Поспать в номерах так и не удалось. Дощатые перегородки обветшавшей гостиницы легко транслировали даже негромкий шепот. Только легли на скрипучие металлические койки, как в соседнем номере громко хлопнула дверь. Стены нашей комнаты гулко задрожали. Отчетливо послышались шаги. Пара бутылок со специфическим звуком водружена на стол.
— Еще пить будешь? — спросил низкий мужской голос.

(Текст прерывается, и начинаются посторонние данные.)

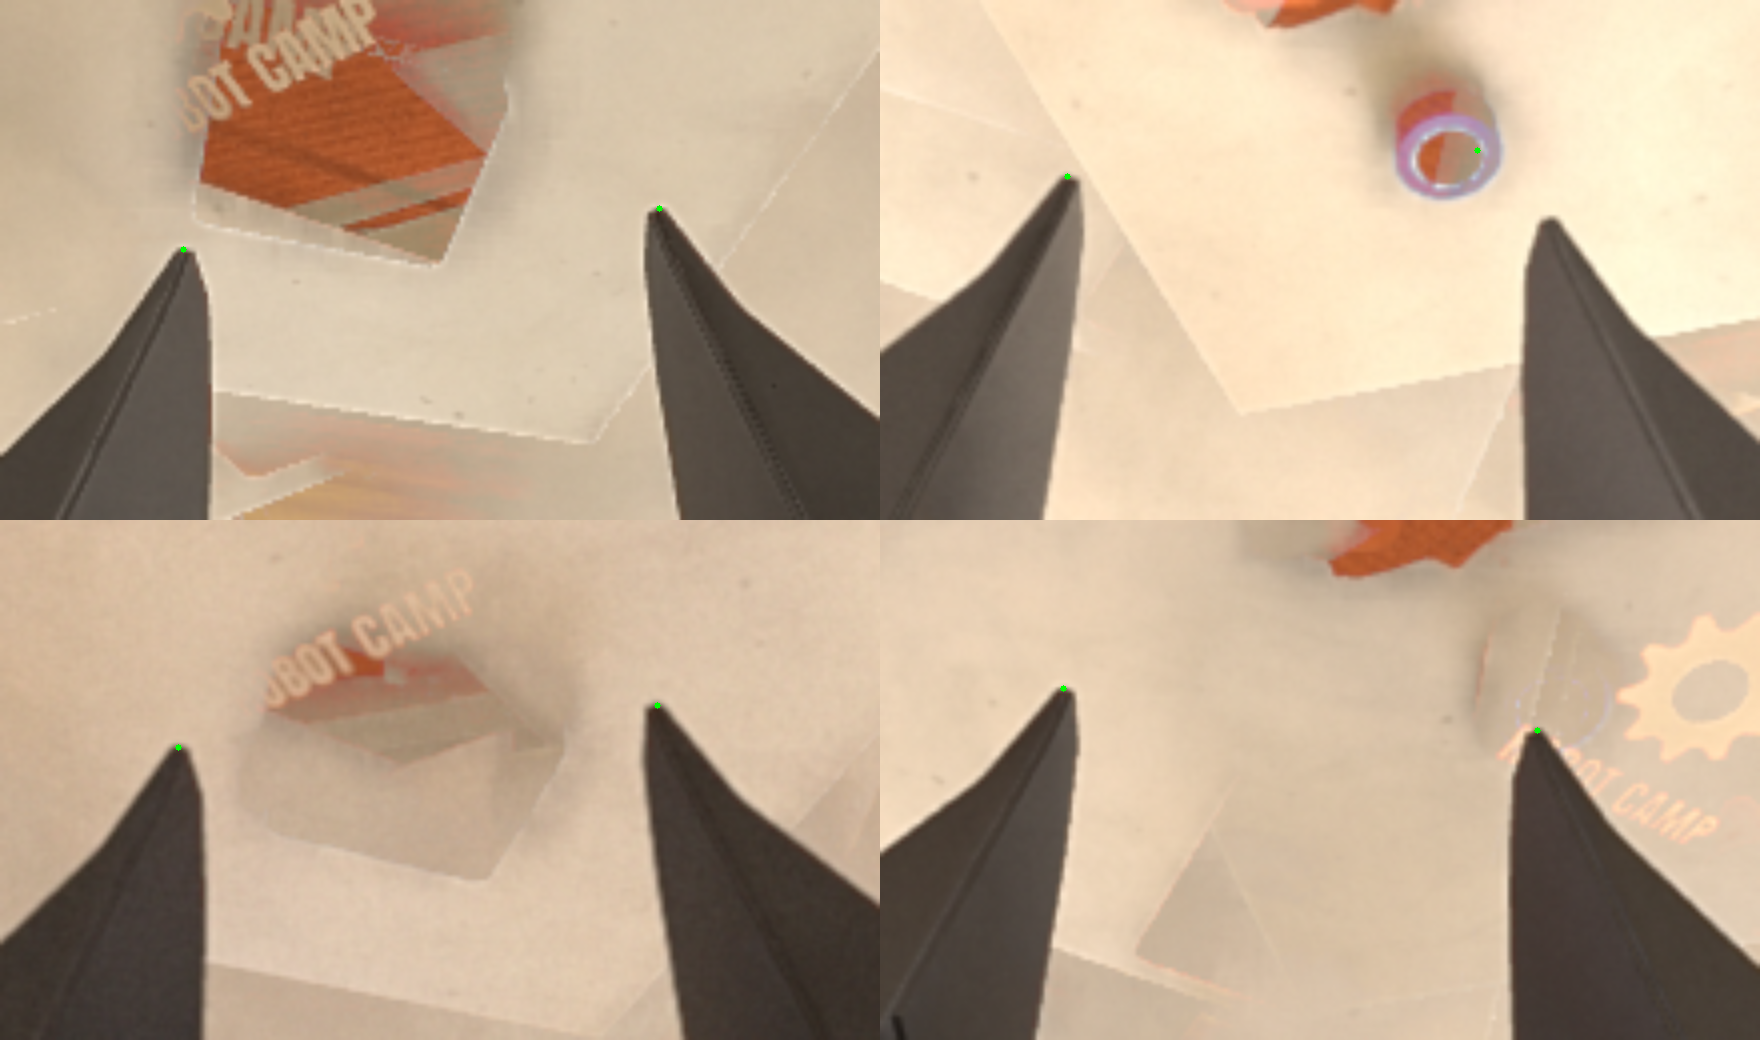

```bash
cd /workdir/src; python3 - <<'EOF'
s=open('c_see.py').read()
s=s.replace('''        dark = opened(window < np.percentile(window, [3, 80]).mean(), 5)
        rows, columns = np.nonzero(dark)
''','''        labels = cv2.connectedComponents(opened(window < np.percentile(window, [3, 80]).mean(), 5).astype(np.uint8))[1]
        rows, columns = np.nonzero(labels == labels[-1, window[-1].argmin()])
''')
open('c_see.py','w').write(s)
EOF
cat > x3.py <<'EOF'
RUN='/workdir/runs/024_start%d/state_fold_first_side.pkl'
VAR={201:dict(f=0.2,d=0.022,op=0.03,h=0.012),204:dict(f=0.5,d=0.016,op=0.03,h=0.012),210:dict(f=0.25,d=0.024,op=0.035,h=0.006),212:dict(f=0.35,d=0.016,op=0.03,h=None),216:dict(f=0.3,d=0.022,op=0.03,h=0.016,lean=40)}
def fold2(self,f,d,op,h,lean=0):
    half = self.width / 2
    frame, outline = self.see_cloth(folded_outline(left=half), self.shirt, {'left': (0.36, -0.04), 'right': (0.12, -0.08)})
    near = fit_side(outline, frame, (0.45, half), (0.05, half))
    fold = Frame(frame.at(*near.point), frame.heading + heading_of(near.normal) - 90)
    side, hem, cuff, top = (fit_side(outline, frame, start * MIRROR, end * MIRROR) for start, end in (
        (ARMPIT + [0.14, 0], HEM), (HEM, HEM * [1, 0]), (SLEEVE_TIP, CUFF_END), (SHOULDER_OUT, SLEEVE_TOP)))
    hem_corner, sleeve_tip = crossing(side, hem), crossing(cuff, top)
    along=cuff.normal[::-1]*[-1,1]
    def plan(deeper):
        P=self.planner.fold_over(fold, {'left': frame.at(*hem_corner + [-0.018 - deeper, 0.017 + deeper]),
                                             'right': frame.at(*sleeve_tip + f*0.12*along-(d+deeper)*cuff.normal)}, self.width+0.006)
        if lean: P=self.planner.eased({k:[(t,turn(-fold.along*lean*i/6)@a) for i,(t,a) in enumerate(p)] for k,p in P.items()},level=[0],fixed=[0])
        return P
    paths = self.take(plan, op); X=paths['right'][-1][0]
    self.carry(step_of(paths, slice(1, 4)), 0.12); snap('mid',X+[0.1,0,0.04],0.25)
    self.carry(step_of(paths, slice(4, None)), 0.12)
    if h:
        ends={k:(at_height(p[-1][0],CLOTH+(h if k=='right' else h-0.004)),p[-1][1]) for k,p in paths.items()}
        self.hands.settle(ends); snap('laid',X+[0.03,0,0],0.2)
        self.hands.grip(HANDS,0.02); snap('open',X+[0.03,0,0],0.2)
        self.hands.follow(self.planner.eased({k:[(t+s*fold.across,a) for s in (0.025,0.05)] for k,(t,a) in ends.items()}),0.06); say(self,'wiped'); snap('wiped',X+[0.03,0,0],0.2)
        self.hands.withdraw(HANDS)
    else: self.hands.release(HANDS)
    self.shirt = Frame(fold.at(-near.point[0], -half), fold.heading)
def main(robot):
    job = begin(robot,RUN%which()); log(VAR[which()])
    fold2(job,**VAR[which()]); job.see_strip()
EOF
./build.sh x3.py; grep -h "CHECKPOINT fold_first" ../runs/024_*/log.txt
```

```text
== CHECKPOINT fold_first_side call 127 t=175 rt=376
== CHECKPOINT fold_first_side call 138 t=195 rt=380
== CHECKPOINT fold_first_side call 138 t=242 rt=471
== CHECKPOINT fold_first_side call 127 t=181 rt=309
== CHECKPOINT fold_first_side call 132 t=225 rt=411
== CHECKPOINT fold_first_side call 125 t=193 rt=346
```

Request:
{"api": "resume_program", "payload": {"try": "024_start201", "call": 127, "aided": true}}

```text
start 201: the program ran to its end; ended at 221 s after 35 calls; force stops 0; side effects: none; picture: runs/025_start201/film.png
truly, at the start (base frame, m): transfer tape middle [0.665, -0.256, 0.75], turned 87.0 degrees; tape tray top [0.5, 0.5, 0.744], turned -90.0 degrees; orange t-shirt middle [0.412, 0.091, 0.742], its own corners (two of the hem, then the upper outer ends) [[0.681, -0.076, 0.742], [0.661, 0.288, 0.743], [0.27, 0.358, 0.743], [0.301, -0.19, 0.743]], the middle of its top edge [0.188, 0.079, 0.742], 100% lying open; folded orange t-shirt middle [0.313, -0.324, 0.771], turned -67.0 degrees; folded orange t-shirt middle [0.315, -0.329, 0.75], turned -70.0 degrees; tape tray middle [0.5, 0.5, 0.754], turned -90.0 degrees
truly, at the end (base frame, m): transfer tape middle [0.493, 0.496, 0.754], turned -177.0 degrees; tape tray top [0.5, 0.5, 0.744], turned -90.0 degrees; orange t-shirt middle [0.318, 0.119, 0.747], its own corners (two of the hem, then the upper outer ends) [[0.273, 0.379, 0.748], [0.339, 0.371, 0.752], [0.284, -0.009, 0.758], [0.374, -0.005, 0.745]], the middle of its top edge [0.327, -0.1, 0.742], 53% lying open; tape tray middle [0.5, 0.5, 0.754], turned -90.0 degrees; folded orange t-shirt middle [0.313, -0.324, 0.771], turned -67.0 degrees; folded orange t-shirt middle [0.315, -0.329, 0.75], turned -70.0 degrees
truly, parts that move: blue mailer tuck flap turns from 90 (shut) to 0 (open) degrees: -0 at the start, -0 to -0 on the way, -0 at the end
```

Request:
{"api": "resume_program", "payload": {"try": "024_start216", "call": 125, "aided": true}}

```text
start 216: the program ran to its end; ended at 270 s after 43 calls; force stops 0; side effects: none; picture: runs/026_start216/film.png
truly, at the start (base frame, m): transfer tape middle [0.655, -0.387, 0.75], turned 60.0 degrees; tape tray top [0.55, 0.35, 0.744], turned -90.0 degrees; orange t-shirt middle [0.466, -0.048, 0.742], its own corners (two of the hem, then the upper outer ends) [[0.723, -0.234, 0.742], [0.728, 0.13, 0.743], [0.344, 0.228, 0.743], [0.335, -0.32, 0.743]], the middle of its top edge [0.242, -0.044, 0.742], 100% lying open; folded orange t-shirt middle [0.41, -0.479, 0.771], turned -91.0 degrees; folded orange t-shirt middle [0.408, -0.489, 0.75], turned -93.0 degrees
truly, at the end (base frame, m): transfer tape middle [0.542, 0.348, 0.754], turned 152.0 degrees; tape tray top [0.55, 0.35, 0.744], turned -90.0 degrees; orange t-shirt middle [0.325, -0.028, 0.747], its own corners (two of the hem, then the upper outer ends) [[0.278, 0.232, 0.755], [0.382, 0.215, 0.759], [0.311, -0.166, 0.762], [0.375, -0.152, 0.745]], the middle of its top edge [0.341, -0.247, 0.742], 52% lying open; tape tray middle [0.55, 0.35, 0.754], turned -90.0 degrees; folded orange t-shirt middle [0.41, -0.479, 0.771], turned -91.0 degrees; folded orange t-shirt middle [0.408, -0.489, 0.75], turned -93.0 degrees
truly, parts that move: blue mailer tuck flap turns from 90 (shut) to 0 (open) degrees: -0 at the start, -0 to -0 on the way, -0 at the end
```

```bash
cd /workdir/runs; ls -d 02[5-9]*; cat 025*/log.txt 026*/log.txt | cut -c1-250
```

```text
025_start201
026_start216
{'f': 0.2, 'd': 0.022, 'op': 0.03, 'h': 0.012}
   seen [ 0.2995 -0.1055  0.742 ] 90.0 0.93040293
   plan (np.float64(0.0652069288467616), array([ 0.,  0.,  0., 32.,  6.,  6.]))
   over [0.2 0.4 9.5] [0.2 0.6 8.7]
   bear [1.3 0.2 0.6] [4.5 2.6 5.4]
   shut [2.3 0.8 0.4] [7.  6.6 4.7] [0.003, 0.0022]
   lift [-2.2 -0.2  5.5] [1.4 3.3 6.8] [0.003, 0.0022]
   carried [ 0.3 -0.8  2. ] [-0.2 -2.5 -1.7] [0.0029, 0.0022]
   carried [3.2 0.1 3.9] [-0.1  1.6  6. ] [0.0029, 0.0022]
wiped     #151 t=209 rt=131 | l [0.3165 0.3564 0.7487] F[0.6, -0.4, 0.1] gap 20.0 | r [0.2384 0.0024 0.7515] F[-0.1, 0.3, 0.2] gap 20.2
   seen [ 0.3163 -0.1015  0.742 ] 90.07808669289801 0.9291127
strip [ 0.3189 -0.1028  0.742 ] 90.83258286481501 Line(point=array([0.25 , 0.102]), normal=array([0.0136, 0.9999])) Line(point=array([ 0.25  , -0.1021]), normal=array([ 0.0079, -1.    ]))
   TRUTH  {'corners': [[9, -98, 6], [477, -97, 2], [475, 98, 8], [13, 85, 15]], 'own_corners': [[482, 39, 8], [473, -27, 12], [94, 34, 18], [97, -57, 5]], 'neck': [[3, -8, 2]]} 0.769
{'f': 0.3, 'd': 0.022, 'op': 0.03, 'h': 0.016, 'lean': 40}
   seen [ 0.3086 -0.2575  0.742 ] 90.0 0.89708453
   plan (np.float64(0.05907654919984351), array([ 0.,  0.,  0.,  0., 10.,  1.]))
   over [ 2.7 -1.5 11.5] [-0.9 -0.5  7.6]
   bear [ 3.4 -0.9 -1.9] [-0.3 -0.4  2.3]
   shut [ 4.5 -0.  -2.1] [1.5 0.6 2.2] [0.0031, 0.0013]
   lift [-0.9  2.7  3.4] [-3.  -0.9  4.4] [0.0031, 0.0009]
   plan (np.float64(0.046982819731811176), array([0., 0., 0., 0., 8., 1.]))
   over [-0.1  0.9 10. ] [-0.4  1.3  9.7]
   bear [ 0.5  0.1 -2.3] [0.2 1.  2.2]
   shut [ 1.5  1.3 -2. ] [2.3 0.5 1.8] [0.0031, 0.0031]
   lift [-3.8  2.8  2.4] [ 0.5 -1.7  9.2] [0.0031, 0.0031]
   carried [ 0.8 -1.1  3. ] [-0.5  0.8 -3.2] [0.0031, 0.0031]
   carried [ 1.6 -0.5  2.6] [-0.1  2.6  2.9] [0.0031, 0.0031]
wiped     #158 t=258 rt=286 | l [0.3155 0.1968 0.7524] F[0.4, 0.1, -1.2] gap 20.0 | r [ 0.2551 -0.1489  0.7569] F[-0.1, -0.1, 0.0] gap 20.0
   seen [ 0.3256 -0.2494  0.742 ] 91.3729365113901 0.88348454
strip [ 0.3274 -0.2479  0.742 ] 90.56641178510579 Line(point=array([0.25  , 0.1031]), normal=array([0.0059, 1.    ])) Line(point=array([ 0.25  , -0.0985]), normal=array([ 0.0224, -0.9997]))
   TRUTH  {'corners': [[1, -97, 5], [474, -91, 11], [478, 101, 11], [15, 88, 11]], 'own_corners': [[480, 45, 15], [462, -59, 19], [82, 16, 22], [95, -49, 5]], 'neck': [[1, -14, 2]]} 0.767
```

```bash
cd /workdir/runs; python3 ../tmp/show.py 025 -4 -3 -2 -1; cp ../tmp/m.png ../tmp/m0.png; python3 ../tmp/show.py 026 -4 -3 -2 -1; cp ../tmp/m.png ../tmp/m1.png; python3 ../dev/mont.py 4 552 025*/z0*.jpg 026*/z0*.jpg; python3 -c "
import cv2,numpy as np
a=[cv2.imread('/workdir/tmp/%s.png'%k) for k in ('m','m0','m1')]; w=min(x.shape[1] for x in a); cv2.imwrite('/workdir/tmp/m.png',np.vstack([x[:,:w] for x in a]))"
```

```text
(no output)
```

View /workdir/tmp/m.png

— Буду, — просто и без жеманства ответил женский. Послышалось бульканье и отвратительный скрип железа. Кто- то сел на солдатскую койку.
— Вот консервы — закусывай.
Недолгая пауза — и опять бульканье в стакане.
— Еще?
— Нет, больше не хочу, — просто и без раздумий ответила девушка. (Может, это была зрелая женщина. Но постояльцам в соседних номерах представлялось, что это именно девушка, молодая и красивая.)
— Я буду, — сказал кто-то из соседнего номера. Девушка поперхнулась и закашлялась.
— А ты вообще спи, — крикнул ее ухажер.
— Кто это? — испуганно спросила девушка.
— Да так. Не обращай внимания.
— Здесь все так слышно…
— Это они на запах проснулись.
— Так точно, на запах, — подтвердил голос. — Калинин, шнапс остался? Занеси полбанки.
— Заткнитесь, придурки, — самим мало.
В диалоге нескольких комнат возникла пауза.
— Ты обещал рассказать про ракеты, — начала девушка.